New Data on Jobs and Small Businesses Show the Need for American Rescue Plan

Muhammad Maisum Murtaza and Steve Herzenberg |

Updated April 22, 2021: Since the publishing date of this blog, there has been new state jobs data released for March 2021. According to the new data, Pennsylvania’s total nonfarm jobs are still 414,000 jobs lower in March 2021 than the reference point of February 2020. The level of total jobs continues to be lower in March of 2021 than in all of 2007 and 2008. 

The unemployment rate remains stagnant as it has been for the last few months at 7.3% in Pennsylvania, which is still higher than pre-COVID months. 

Finally, according to the economic data tracker at Opportunity Insights, small business revenue in Pennsylvania is 26.4% lower than its level in January 2020.

 

In a previous blog, we used Pennsylvania data through December 2020 to show that the economy still has a long way to go to recover fully from the pandemic recession. New U.S. numbers for February and Pennsylvania data for January show little change in this picture.

We focus here on two measures—the number of jobs and small-business revenues—both of which are better measures of the economy’s short-run health than the unemployment rate. The problem with unemployment: many people who are jobless in the pandemic don’t count as unemployed.

Both the number of jobs and small-business revenue data show that the economy remains in a deep hole, having recovered only about half the ground lost when the economy dropped like a stone at the start of the pandemic. Small business revenues remain over 25% below the level of January 2020, a stunning Depression-level collapse. The policy message: federal and state lawmakers must continue to provide robust economic relief and then economic stimulus. In other words, it’s a good thing that Democrats in Congress and President Biden just enacted the American Rescue Plan.

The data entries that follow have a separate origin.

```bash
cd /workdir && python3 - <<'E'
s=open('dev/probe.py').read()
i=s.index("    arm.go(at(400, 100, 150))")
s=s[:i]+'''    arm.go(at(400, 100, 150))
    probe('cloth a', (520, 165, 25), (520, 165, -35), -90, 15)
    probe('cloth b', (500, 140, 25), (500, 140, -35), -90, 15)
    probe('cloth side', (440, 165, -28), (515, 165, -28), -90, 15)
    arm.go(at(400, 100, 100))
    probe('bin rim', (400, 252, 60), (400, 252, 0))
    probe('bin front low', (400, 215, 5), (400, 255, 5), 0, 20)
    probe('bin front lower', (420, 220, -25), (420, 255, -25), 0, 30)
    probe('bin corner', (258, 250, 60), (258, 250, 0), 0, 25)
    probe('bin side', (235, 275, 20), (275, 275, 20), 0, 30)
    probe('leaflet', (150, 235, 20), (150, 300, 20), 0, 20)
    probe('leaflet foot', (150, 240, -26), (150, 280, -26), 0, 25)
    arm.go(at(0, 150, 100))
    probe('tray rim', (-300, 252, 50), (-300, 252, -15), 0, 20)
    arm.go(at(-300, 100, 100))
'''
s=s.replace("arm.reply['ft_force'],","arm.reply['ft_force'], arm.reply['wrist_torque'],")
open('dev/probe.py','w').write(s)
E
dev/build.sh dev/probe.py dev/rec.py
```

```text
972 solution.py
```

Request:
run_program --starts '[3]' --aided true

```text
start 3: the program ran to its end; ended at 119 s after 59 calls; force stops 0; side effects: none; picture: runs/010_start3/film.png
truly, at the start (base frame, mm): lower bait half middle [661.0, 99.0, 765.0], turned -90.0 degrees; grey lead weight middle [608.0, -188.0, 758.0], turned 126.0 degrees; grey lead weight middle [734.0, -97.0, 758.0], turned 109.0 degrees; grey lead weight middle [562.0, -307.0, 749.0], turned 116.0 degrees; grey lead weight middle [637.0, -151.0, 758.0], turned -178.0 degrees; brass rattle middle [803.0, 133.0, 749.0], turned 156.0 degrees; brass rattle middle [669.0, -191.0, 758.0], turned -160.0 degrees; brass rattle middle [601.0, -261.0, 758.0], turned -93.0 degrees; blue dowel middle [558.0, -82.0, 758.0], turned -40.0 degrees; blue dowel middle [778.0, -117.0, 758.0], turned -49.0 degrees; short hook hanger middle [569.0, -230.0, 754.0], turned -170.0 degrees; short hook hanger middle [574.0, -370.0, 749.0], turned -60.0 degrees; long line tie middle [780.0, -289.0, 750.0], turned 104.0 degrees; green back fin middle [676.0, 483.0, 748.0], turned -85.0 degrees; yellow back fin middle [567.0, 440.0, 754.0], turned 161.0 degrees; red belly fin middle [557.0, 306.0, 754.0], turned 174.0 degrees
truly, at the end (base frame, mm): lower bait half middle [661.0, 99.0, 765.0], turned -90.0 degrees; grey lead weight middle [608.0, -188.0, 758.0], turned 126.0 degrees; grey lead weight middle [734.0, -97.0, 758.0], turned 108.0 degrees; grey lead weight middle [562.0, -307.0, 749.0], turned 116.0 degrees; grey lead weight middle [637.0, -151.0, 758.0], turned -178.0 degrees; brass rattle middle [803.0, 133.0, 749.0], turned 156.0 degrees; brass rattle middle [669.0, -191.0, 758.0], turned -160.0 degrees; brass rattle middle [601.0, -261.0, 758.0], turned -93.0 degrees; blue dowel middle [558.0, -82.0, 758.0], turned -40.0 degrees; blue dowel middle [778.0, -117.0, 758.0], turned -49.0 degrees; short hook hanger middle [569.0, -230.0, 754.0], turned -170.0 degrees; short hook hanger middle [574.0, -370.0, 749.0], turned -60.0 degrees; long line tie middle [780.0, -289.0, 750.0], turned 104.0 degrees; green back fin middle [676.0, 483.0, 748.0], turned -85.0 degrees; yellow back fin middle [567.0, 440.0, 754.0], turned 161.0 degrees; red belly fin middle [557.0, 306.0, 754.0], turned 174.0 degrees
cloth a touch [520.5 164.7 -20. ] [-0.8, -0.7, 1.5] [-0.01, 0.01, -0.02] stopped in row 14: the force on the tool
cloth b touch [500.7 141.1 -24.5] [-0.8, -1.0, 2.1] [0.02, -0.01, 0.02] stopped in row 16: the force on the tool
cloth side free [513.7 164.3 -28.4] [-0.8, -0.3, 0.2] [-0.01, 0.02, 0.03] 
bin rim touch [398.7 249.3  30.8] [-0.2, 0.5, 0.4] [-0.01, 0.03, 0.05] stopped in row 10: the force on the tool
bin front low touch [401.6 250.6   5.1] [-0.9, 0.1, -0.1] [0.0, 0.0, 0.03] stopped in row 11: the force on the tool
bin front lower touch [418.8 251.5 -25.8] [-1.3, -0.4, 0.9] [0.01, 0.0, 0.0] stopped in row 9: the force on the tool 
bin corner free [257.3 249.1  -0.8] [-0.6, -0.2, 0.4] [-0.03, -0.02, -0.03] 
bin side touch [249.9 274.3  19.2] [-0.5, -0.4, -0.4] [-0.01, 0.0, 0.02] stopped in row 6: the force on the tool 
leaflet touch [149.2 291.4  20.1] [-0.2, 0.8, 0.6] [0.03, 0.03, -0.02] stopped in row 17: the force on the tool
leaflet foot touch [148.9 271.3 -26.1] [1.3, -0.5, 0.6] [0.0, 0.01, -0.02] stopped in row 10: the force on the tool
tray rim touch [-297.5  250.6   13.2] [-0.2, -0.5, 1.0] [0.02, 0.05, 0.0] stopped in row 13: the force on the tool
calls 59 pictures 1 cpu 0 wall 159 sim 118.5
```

The simplest gauge of the state economy’s strength is the number of jobs on the payrolls of Pennsylvania employers. As the next chart shows, from February to April 2020, the state lost over 1.1 million jobs. In January 2021 (the latest state-level data available), we still had about half a million fewer jobs than in February of 2020. While Pennsylvania regained a lot of jobs from April to August, job growth has stalled since then, mostly because the coronavirus surge from October to mid-January made businesses reluctant to reopen and workers reluctant to return to work. The decline in coronavirus cases since mid-January and increased vaccinations may make people more willing to reopen and go back to their jobs, although in the past two weeks the caseload decline has stopped, and cases remain 50% above the rate of the initial April 2020 surge.

 

 

 

 

 

 

 

 

 

 

 

 

 

 

 

 

 

 

 

 

 

 

 

To track the health of small businesses we rely on weekly small business revenues. Small businesses suffered a stunning 60% plunge in revenues from December 2019 to April 2020. Small business revenues then recovered rapidly by the end of June 2020—but have since gone back down slightly. In February, small business revenue bounced around a lot but remained at least 25% below pre-COVID levels.

 

 

 

 

 

 

 

 

 

 

 

The indicators above make clear that this recession is not subsiding on its own. That’s why we need the additional relief for struggling small businesses and for workers provided in the American Rescue Plan.

The most familiar measure of economic slack is the unemployment rate, and at 7.3% in January in Pennsylvania, it shows that the economy has not yet recovered. This rate has, however, declined nearly nine percentage points from its 16% peak in April 2020—a bigger recovery than in the job and revenue measures that directly track what matters most to workers and small businesses. Polls show that members of the public, including 54% of Republicans, overwhelmingly appreciate the need to provide relief to families and businesses and support the American Rescue Plan.